Posições de atendimento equipadas em operação de call center

"Cadeira boa" não é mimo

Quando alguém corta o orçamento de uma operação de atendimento, a ergonomia costuma ser das primeiras coisas a cair. Cadeira mais barata, apoio de pés "depois a gente vê", headset genérico, baia mais apertada pra caber mais gente no mesmo metro quadrado. A lógica é que isso é conforto — e conforto é supérfluo quando o assunto é custo.

A gente enxerga diferente. Ergonomia não é o que deixa o operador confortável; é o que mantém o operador produtivo até o fim do turno. E isso aparece nos números da operação, não numa pesquisa de clima.

O corpo de quem atende trabalha o turno inteiro sentado e falando

Um operador de call center passa de seis a oito horas na mesma posição, com movimento repetitivo de digitação, mouse e voz, muitas vezes com meta de tempo entre chamadas. É um trabalho de baixa intensidade física e altíssima constância — que é exatamente o perfil que gera lesão por esforço repetitivo, dor lombar, fadiga vocal e desgaste visual.

Não é o esforço de carregar peso; é o de repetir o mesmo micro-movimento milhares de vezes por dia, sem variação, com a agenda apertada. Escritório comum perdoa uma cadeira mais ou menos. Operação de atendimento, com esse volume e essa cadência, não perdoa.

Quando a estação de trabalho não acompanha isso, o corpo cobra. E cobra de um jeito que a operação sente:

  • Micro-pausas não programadas, porque a pessoa precisa levantar pra aliviar a coluna.
  • Queda de ritmo na segunda metade do turno, quando o desconforto vira dor.
  • Atestado — afastamento por LER/DORT é uma das principais causas de licença médica no setor.
  • Pedido de demissão. Ninguém diz "saí por causa da cadeira", mas operação desconfortável tem turnover mais alto — e turnover é treinamento jogado fora.
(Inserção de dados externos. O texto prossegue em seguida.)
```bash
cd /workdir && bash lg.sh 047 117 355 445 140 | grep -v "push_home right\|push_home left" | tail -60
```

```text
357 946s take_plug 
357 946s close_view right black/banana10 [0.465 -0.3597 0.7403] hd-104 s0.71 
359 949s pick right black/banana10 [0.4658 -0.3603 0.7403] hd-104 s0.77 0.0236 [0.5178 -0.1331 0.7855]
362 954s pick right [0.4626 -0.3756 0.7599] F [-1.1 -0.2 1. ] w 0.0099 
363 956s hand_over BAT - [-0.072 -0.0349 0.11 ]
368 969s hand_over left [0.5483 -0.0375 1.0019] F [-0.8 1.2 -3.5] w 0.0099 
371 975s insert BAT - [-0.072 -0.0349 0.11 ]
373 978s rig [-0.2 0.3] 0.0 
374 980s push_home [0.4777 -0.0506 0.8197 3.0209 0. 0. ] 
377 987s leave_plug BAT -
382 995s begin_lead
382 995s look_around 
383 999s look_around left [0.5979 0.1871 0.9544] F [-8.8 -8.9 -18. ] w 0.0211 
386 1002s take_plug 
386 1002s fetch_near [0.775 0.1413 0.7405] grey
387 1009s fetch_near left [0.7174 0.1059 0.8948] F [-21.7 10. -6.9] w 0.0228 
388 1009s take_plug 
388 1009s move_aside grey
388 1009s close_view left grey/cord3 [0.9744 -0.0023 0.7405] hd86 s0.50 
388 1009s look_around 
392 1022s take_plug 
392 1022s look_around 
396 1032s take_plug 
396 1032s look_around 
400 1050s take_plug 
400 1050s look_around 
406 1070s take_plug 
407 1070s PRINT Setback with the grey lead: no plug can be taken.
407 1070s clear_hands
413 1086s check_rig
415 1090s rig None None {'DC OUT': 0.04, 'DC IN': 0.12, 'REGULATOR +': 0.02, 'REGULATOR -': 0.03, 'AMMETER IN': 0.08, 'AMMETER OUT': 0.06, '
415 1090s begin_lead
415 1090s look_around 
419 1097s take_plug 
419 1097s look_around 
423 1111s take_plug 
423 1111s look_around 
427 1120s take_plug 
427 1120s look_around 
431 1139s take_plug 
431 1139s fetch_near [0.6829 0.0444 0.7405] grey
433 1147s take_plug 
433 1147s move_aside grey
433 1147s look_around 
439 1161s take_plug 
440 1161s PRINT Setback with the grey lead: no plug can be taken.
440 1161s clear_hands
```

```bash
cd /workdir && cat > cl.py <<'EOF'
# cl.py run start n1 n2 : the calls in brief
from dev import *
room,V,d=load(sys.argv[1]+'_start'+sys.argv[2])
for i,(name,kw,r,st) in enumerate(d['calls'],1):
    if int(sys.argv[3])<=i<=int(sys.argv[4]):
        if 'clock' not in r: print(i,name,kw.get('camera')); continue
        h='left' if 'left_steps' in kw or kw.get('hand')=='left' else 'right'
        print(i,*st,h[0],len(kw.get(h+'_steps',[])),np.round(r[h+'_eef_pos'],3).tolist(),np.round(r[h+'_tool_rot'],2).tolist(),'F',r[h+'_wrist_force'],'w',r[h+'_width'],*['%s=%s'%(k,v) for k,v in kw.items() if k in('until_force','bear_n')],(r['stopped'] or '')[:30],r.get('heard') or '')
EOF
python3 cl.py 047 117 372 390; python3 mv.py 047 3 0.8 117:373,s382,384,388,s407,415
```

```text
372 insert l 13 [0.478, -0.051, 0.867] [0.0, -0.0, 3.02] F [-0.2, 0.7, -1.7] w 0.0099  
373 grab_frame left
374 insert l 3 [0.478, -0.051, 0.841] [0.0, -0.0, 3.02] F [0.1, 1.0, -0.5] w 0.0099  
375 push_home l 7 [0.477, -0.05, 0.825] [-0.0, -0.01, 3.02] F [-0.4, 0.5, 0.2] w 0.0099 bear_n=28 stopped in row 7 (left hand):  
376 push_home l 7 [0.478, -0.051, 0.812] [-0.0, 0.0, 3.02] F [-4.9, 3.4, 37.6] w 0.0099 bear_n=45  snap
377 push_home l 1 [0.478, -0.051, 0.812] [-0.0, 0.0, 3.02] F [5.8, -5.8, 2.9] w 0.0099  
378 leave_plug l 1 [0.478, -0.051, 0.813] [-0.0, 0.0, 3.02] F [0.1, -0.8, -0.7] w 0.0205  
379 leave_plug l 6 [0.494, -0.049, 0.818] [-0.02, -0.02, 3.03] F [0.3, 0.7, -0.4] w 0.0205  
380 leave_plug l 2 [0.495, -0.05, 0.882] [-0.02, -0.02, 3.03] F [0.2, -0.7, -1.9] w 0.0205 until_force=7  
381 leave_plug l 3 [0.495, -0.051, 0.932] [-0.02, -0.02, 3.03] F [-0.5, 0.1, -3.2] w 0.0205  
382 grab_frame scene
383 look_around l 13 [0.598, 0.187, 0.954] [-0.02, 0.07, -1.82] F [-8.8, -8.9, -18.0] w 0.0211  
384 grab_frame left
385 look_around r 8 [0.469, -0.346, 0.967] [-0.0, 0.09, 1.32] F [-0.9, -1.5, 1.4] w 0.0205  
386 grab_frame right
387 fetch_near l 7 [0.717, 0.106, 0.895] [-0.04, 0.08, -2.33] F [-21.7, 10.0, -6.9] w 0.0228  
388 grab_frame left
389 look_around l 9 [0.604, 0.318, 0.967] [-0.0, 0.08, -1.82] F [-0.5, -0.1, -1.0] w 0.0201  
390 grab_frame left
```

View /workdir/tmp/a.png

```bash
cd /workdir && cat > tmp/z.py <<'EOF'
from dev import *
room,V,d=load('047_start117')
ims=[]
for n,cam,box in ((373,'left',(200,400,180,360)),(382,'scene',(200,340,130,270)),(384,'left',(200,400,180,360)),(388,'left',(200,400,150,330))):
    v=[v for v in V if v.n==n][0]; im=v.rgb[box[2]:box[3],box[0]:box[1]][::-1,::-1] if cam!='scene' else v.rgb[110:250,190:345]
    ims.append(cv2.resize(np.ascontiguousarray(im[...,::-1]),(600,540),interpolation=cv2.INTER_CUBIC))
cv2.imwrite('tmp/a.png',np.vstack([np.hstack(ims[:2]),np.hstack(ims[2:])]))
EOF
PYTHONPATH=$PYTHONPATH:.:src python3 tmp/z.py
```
Nenhum desses custos aparece na cotação da estação de trabalho. Todos aparecem na folha, no RH e no indicador de qualidade.

A NR 17 não é burocracia, é o piso

A NR 17 existe porque alguém já mediu tudo isso. Ela define mobiliário ajustável, apoio para os pés, iluminação adequada, níveis de ruído, pausas e condições de temperatura. Não é um selo pra pendurar na parede — é o conjunto mínimo de condições para o trabalho não adoecer quem trabalha.

Operação que cumpre a NR 17 de verdade — não no papel — reduz afastamento, reduz passivo trabalhista e mantém a equipe inteira na linha por mais tempo. Operação que "adapta" a norma pra economizar está só empurrando o custo pra frente, com juros.

Ergonomia é variável, e variável a gente mede

Tratar ergonomia como variável de produtividade significa olhar para o antes e o depois:

  • Absenteísmo: quantos dias de atestado por operador, por mês, antes e depois de ajustar as estações.
  • Turnover: quanto tempo a equipe fica, e quanto custa repor quem sai.
  • Aderência à escala: quantas micro-pausas fora do previsto acontecem no segundo bloco do turno.
  • Qualidade e TMA: operador cansado erra mais, pede supervisão mais vezes e demora mais para encerrar.

Cada ponto desses tem valor em reais. Somados, quase sempre superam — com folga — a diferença entre uma estação de trabalho decente e uma improvisada.

O que "dentro da NR 17" significa na prática

Não é só a cadeira. É layout com distância certa entre postos pra acústica não virar ruído acumulado, é iluminação sem reflexo na tela, é climatização que não resseca a voz, é apoio de punho e monitor na altura dos olhos. É a soma de coisas pequenas que, juntas, decidem se o operador chega no fim do turno inteiro ou arrastado.

E tem a parte que não aparece na visita: manutenção. Cadeira que continua ajustável dois anos depois, ar-condicionado com filtro trocado, lâmpada que não fica piscando no canto da tela. Ergonomia é estado, não é a foto do dia da inauguração — ou o ganho de produtividade escorre de volta em seis meses.

Montar e manter isso dá trabalho e custa dinheiro. Mas é um custo que se paga em equipe estável, menos atestado e operação que rende parecido às oito e às dezesseis horas.